Ep.127 南の支配者
「不死の種が天眼で作られていただと……? それは本当なのか?!」
レヴァナントは思わず後ろに振り向いた。
「うわぁっ、レバさん前、前っ!」
大きく揺れた機体にタナトスが騒ぐ。慌てて操縦桿に意識を戻すと、安定する飛空艇にホッと息をついた。
「ふぅ、あぶねぇ……ってそれより、さっきの話しは本当なのか?!」
レヴァナントの問いかけに、鼻を鳴らして応えるオルクスは不愉快そうに外を眺めていた。

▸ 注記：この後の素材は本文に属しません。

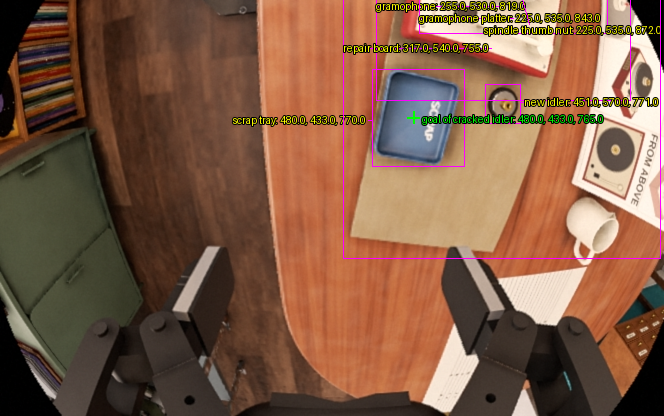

「頼む、教えてくれ! 南と終焉王は繋がっているのか?! この国は何をしようとしている!?」
「チッ……うるせぇな、一度に喋んな」
酷く億劫そうにオルクスは吐き捨てる。彼が素直に情報を語るとは思えない。それでも今、目の前にいるこの男は全てを知っているとレヴァナントは確信して尋ねていた。
「簡単に話してくれるとは思っちゃいない。だが無理を承知で頼む、代わりに俺達が話せる事なら何でも話す。だからッ――」
レヴァナントは前を向いたまま何度も頭を下げた。仏頂面の男に何度も振り返り目をやるタナトス。懇願は一方通行のまま暫く続くのであった。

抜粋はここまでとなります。